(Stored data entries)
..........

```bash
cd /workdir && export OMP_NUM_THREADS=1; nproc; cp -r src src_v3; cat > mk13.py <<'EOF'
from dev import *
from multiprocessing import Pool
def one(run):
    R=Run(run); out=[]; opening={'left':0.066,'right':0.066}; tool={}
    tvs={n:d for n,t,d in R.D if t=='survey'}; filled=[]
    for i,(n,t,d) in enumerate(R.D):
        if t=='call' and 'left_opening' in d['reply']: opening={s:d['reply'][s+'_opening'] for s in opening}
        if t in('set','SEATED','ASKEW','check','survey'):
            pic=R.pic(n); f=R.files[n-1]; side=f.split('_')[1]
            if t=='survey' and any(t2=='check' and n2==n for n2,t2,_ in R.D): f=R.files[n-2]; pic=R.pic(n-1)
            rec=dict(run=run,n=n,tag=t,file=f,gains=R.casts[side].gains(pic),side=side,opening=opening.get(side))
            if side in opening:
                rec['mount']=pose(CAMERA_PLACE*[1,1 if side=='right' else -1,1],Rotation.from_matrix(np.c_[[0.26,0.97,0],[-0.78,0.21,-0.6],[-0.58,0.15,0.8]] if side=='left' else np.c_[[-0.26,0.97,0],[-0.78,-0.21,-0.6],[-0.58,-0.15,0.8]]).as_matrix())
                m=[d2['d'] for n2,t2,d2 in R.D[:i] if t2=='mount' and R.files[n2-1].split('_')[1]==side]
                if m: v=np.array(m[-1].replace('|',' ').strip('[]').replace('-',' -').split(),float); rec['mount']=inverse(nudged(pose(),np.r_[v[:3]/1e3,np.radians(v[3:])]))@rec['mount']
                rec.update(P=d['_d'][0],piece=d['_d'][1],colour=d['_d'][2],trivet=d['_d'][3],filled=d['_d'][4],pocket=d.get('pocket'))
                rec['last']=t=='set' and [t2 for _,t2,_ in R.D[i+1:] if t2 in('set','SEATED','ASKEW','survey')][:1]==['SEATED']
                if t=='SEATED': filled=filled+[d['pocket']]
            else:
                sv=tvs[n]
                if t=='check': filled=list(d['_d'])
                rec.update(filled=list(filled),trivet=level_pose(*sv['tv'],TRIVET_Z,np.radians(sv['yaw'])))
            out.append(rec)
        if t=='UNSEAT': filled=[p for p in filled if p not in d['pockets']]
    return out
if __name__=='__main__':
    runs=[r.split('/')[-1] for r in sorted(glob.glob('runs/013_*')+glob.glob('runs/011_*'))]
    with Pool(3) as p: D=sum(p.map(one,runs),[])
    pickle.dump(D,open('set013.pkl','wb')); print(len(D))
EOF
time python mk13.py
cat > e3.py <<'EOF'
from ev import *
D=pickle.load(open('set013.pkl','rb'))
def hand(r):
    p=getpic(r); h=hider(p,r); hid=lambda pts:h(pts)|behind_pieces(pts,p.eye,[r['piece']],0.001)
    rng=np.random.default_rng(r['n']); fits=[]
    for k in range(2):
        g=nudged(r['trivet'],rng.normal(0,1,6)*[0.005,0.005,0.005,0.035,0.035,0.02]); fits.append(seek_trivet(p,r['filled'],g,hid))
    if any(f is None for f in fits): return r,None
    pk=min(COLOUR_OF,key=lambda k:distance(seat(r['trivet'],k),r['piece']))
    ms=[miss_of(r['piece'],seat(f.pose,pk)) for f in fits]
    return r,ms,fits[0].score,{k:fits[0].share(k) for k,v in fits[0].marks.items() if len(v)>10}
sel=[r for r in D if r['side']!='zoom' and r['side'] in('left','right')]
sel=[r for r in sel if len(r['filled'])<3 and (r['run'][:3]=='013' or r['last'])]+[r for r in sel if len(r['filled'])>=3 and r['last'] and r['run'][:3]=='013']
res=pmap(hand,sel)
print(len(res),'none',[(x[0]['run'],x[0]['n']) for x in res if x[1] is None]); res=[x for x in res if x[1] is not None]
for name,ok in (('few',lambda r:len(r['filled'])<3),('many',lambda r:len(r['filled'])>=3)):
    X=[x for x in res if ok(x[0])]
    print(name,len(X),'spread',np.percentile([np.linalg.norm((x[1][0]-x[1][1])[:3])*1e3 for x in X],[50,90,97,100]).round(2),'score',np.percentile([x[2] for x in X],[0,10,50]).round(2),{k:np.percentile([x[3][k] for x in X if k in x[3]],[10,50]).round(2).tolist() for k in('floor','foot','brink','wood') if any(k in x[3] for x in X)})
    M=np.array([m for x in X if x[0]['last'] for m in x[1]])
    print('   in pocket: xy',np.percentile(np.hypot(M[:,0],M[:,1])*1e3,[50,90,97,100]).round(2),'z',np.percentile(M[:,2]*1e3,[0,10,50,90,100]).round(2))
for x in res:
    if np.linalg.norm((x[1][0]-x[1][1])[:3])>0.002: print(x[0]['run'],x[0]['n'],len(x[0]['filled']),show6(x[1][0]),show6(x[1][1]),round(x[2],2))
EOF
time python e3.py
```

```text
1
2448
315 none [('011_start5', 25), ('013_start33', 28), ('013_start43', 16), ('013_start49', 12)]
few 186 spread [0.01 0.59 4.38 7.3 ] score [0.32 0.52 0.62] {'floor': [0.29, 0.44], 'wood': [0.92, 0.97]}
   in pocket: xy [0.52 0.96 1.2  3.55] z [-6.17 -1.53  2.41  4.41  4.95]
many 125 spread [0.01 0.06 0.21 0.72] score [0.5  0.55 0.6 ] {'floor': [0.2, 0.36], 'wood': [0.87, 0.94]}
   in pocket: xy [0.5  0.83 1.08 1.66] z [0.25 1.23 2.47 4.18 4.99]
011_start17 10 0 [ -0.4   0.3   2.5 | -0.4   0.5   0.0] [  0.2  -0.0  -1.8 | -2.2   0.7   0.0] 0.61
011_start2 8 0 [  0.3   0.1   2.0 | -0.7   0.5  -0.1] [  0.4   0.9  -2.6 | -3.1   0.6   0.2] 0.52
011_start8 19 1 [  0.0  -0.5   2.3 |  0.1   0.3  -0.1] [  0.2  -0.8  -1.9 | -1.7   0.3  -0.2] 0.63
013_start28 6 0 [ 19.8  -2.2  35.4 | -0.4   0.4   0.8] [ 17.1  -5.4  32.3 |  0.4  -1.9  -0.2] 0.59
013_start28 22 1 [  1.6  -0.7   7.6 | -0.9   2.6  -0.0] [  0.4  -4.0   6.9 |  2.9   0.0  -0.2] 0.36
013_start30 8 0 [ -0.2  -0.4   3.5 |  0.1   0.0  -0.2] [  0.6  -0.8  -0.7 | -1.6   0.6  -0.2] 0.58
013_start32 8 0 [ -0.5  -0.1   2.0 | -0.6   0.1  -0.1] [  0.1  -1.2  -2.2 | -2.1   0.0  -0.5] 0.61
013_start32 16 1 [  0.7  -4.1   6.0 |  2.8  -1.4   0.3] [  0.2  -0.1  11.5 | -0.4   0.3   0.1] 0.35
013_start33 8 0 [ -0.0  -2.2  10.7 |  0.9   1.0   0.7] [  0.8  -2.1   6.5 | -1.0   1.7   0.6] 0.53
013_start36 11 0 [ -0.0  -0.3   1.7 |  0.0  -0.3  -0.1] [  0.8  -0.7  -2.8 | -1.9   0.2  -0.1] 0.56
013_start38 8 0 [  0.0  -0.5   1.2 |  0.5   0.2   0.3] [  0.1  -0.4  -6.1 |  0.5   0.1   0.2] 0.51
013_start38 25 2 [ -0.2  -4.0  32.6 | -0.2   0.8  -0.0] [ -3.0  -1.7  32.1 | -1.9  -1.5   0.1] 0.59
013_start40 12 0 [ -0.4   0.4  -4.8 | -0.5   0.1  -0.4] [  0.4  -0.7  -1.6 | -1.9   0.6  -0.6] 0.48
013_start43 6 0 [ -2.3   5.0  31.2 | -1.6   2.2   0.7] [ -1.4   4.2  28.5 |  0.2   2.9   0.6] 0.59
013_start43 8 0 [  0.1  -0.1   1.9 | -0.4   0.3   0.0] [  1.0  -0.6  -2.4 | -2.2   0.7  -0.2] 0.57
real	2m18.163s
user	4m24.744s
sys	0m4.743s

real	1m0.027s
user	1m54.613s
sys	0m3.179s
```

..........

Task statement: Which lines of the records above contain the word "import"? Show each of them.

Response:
from dev import *
from multiprocessing import Pool
from ev import *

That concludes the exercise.